In each of the zones 14, 16 and 18 of the oven 6, a pair of nozzle rows 21, 21 each having a plurality of nozzles 20 are arranged so as to face each other with the thermoplastic resin film F interposed between them. Specifically, the nozzle rows 21 facing each other are arranged in a staggered configuration along the longitudinal direction (moving direction) of the thermoplastic resin film F so that the nozzles 20 may be arranged in a zigzag fashion.
As shown in
The longitudinal stretching step according to this embodiment will be described. The thermoplastic resin film F is first nipped between the upstream-side nip rolls 30A, 30B and preferably turned in direction by the roll 31 and passed though the preheating zone 14, the stretching zone 16 and the heat setting zone 18 of the oven 100. In each zone, the film F is heated by hot wind (for example, air) supplied from the slits 20a of a plurality of the nozzles 20 and simultaneously floated by the hot wind in the air. Thereafter, the thermoplastic resin film F discharged from the oven 6 is preferably turned in direction by the roll 33, nipped between downstream-side nip rolls 32A, 32B and then fed to the following step. At this time, the rotation rates of the outlet-side nip rolls 32A, 32B are set to be faster than those of the inlet-side nip rolls 30A, 30B, thereby applying stress to the film F in a longitudinal direction. In this manner, the thermoplastic resin film heated can be longitudinally stretched.

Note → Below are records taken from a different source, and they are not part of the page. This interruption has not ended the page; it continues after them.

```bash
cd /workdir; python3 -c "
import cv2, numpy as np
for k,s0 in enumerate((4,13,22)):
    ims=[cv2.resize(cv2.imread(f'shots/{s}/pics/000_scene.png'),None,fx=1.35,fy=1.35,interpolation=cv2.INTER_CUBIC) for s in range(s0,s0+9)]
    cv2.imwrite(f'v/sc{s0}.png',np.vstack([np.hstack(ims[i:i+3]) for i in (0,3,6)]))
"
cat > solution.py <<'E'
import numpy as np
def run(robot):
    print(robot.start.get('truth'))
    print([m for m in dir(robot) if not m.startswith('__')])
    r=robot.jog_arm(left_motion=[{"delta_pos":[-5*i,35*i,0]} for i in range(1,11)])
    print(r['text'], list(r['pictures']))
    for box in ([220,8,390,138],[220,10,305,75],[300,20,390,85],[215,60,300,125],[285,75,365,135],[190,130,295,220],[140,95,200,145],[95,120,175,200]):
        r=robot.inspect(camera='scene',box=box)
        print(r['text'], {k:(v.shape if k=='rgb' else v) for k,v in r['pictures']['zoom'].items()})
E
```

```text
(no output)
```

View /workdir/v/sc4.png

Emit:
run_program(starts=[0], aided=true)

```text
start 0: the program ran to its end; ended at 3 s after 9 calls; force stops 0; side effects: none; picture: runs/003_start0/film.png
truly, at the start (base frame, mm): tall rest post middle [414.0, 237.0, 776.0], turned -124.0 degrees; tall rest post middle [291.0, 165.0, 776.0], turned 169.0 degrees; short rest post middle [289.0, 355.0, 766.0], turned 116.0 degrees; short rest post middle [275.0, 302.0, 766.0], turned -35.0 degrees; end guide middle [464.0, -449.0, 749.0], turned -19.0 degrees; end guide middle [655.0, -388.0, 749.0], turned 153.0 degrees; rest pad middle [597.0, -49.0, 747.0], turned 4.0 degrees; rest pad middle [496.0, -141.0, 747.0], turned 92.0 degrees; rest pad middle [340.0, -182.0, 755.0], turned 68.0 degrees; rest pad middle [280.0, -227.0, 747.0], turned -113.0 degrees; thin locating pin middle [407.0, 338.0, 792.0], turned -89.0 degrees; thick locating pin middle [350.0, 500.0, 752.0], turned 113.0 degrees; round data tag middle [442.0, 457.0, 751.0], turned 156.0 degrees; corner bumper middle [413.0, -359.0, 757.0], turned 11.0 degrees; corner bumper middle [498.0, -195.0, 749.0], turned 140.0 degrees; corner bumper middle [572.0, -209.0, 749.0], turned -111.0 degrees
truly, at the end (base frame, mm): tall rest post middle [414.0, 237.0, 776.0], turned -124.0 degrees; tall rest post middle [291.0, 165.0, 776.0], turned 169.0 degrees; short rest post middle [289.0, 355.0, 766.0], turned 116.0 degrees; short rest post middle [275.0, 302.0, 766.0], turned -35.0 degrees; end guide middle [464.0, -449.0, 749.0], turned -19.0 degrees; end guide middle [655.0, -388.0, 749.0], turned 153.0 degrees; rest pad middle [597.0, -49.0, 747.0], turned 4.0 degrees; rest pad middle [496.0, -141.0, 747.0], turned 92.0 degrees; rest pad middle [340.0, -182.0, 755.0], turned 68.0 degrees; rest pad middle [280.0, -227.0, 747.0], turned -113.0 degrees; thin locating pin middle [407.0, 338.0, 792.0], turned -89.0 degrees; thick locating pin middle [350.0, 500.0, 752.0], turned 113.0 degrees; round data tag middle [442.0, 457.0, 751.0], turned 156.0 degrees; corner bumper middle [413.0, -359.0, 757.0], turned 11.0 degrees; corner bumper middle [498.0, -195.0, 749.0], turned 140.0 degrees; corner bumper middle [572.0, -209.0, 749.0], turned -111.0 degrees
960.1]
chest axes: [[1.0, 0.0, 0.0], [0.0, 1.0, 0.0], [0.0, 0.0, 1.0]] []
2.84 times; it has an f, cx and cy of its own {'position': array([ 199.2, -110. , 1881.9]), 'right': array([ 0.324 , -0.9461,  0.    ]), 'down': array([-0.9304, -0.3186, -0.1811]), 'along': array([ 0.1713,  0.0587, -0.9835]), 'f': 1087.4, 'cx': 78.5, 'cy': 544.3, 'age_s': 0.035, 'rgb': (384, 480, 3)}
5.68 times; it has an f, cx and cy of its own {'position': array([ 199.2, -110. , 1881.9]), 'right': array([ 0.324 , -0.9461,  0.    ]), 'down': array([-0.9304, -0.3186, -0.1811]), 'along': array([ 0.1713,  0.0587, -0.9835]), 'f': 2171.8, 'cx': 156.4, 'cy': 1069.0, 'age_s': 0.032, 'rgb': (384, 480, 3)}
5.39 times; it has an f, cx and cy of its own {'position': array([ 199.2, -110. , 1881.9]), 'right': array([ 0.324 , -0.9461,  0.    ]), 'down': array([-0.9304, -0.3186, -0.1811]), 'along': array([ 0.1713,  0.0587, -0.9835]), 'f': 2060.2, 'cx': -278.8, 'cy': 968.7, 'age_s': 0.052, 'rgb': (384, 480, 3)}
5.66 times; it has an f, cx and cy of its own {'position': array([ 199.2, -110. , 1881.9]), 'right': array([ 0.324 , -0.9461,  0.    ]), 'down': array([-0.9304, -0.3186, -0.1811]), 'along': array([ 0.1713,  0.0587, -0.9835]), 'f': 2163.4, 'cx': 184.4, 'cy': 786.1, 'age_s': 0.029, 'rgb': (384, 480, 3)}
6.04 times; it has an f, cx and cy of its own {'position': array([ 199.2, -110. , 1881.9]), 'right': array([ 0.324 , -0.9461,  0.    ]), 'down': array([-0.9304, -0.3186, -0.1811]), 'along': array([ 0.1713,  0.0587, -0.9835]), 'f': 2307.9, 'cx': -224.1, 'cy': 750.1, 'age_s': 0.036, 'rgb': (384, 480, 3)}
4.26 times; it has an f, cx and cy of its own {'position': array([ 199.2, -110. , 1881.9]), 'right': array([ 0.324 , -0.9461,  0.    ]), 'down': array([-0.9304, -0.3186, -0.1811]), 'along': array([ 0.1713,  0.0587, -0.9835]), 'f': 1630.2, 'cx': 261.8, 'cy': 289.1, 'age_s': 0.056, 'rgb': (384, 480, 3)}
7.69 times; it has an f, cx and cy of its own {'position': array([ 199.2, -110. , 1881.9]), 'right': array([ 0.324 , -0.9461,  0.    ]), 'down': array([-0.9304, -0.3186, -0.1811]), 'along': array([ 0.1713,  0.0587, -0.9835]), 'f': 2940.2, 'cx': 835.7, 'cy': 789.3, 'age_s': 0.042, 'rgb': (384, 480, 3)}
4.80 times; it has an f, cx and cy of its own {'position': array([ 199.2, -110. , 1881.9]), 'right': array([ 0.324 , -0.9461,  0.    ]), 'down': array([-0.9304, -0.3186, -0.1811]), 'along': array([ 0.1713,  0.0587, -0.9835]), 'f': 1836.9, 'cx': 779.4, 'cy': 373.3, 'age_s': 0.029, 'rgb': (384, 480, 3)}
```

When the wind velocity and the amount of hot wind to be blown from the slit 20a of the nozzle 20 to the precursor film F in the oven 6 are extremely high or low, thermoplastic resin film F is not uniformly heated or widely flattered up and down. If so, it was found that the orientation due to stretching tends to be nonuniform, thereby producing variation of phase difference and variation of the optical axis. In addition, the thermoplastic resin film comes to be in contact with the nozzles and scratches are produced. Accordingly, to avoid such a state, the wind velocity and supply amount of hot wind must be controlled to fall within a specific range. Particularly, a polypropylene based resin film, unlike a material for a retardation film known in the art such as a polycarbonate resin and a cyclic olefin based polymer resin, has a low film-tension at a temperature at which a film can be stretched. Therefore, such a problem becomes significant.
Furthermore, in this embodiment, each wind velocity A of hot wind blown from single slit 20a of the nozzle 20 is set to 2 m/s or more and 15 m/s or less. The wind velocity is preferably 2 to 11 m/s in view of obtaining a retardation film having further excellent optical homogeneity. Furthermore, provided that the product of the wind velocity of hot wind blown from the slit 20a, A (m/s) and the slit width of the slit 20a, B (m), is represented by C (m2/s); and the sum of products C at all slits provided to the individual nozzles 20 is represented by Q, Q is adjusted to 3×10−2 (m2/s) or more and 1×10−1 (m2/s) or less. All slits 20a satisfy the requirement for the wind velocity A, and all nozzles 20 satisfy the requirement for Q.
By limiting the wind velocity A, slit width B, product C and the sum Q of products C, a retardation film sufficiently reduced in variation of thickness and variation of phase difference can be easily produced.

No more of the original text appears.